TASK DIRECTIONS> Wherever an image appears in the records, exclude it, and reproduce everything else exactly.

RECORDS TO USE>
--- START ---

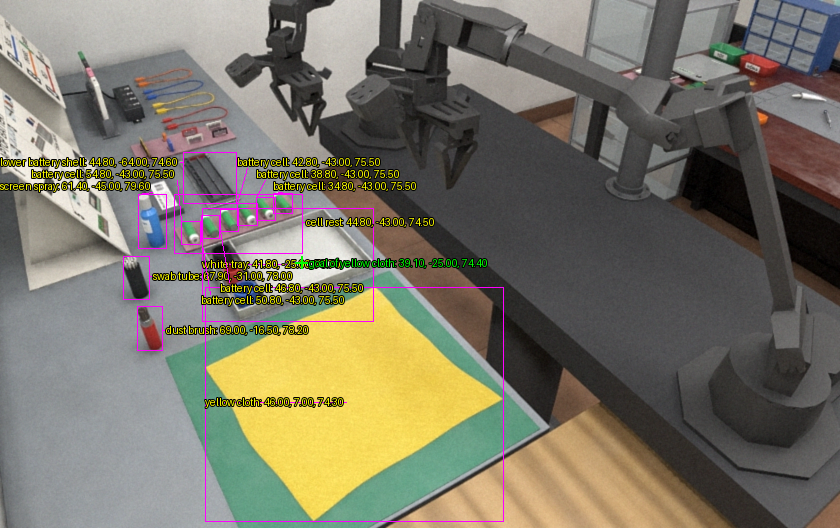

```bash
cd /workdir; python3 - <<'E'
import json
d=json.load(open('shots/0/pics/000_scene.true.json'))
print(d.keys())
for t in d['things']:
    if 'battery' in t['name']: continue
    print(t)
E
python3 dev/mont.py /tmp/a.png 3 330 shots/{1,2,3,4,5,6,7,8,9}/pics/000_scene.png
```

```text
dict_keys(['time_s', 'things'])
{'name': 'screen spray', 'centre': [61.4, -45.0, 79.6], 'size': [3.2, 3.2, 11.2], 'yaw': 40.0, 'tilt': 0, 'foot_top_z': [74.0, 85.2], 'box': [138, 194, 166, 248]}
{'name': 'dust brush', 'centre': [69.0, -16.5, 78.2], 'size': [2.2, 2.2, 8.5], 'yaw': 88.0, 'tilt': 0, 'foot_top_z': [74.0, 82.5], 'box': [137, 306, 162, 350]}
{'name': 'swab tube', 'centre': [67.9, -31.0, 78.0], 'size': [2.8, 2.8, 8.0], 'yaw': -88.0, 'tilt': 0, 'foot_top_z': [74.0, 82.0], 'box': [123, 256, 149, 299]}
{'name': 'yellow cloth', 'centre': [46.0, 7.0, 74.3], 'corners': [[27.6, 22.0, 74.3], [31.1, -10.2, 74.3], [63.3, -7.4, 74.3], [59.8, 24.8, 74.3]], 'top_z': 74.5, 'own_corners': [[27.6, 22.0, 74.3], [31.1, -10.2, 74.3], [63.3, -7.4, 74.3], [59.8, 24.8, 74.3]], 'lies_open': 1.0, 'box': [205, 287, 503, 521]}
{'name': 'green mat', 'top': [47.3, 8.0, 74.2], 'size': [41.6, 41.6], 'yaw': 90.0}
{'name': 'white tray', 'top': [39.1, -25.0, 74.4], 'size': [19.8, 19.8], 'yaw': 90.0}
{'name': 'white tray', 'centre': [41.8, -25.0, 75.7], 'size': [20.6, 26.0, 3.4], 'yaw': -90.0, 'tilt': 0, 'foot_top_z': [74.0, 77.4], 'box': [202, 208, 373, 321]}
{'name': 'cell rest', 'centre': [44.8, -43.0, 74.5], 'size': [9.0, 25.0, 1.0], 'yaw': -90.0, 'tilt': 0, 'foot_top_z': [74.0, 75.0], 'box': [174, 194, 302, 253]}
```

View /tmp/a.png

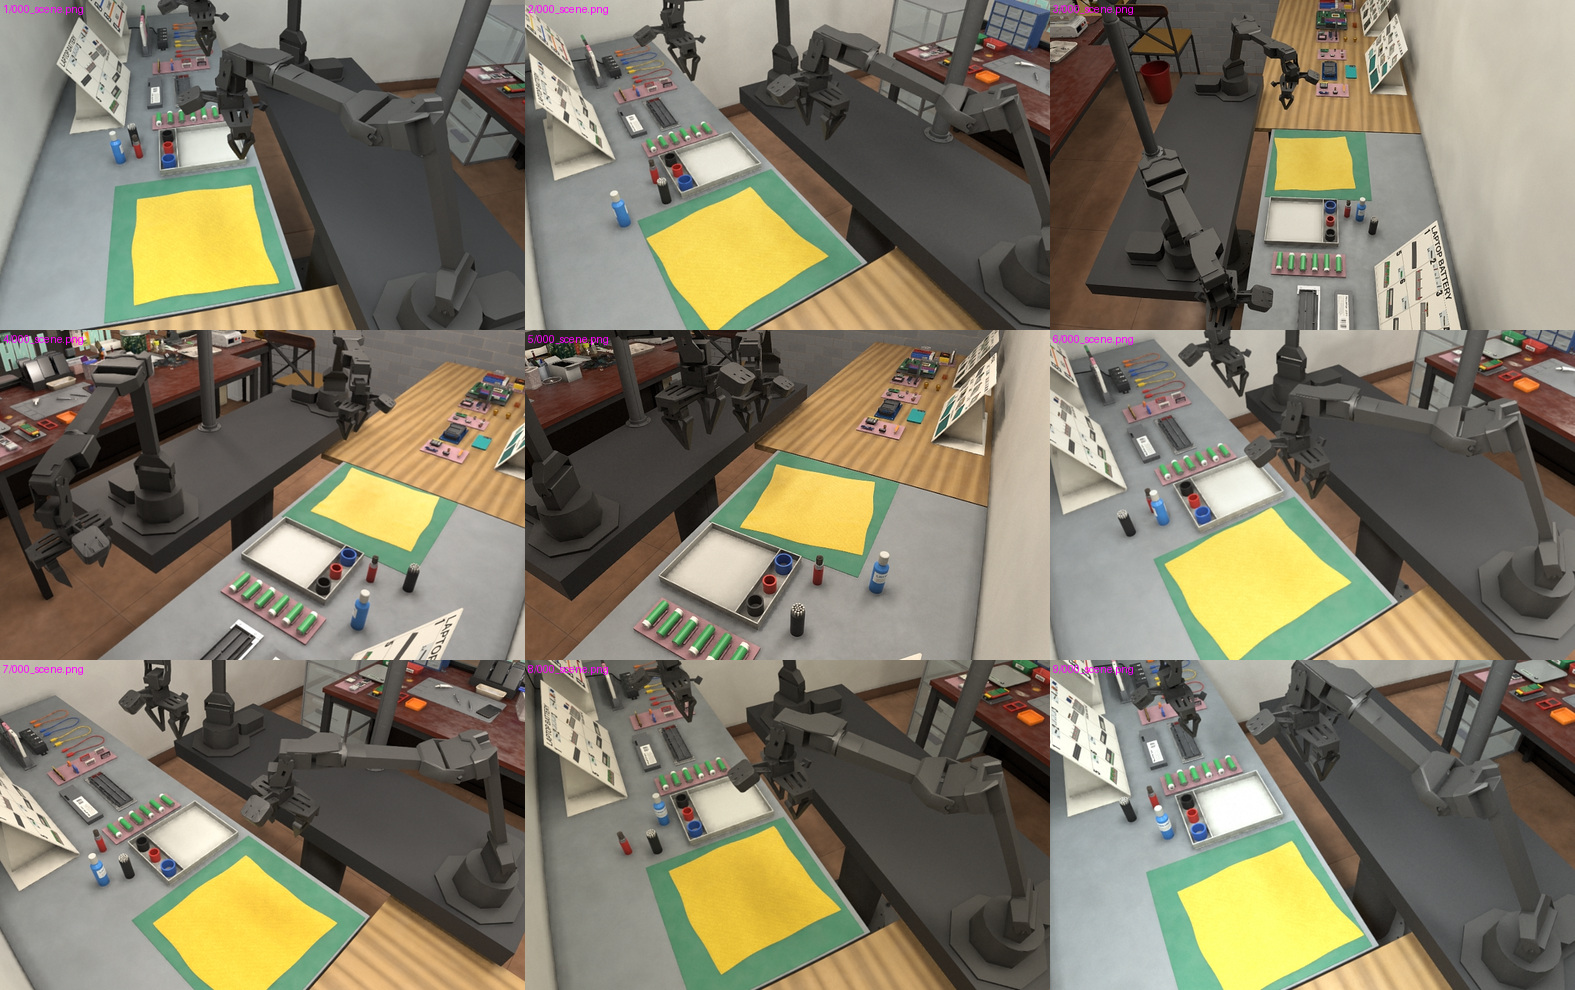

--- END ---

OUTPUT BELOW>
```bash
cd /workdir; python3 - <<'E'
import json
d=json.load(open('shots/0/pics/000_scene.true.json'))
print(d.keys())
for t in d['things']:
    if 'battery' in t['name']: continue
    print(t)
E
python3 dev/mont.py /tmp/a.png 3 330 shots/{1,2,3,4,5,6,7,8,9}/pics/000_scene.png
```

```text
dict_keys(['time_s', 'things'])
{'name': 'screen spray', 'centre': [61.4, -45.0, 79.6], 'size': [3.2, 3.2, 11.2], 'yaw': 40.0, 'tilt': 0, 'foot_top_z': [74.0, 85.2], 'box': [138, 194, 166, 248]}
{'name': 'dust brush', 'centre': [69.0, -16.5, 78.2], 'size': [2.2, 2.2, 8.5], 'yaw': 88.0, 'tilt': 0, 'foot_top_z': [74.0, 82.5], 'box': [137, 306, 162, 350]}
{'name': 'swab tube', 'centre': [67.9, -31.0, 78.0], 'size': [2.8, 2.8, 8.0], 'yaw': -88.0, 'tilt': 0, 'foot_top_z': [74.0, 82.0], 'box': [123, 256, 149, 299]}
{'name': 'yellow cloth', 'centre': [46.0, 7.0, 74.3], 'corners': [[27.6, 22.0, 74.3], [31.1, -10.2, 74.3], [63.3, -7.4, 74.3], [59.8, 24.8, 74.3]], 'top_z': 74.5, 'own_corners': [[27.6, 22.0, 74.3], [31.1, -10.2, 74.3], [63.3, -7.4, 74.3], [59.8, 24.8, 74.3]], 'lies_open': 1.0, 'box': [205, 287, 503, 521]}
{'name': 'green mat', 'top': [47.3, 8.0, 74.2], 'size': [41.6, 41.6], 'yaw': 90.0}
{'name': 'white tray', 'top': [39.1, -25.0, 74.4], 'size': [19.8, 19.8], 'yaw': 90.0}
{'name': 'white tray', 'centre': [41.8, -25.0, 75.7], 'size': [20.6, 26.0, 3.4], 'yaw': -90.0, 'tilt': 0, 'foot_top_z': [74.0, 77.4], 'box': [202, 208, 373, 321]}
{'name': 'cell rest', 'centre': [44.8, -43.0, 74.5], 'size': [9.0, 25.0, 1.0], 'yaw': -90.0, 'tilt': 0, 'foot_top_z': [74.0, 75.0], 'box': [174, 194, 302, 253]}
```

View /tmp/a.png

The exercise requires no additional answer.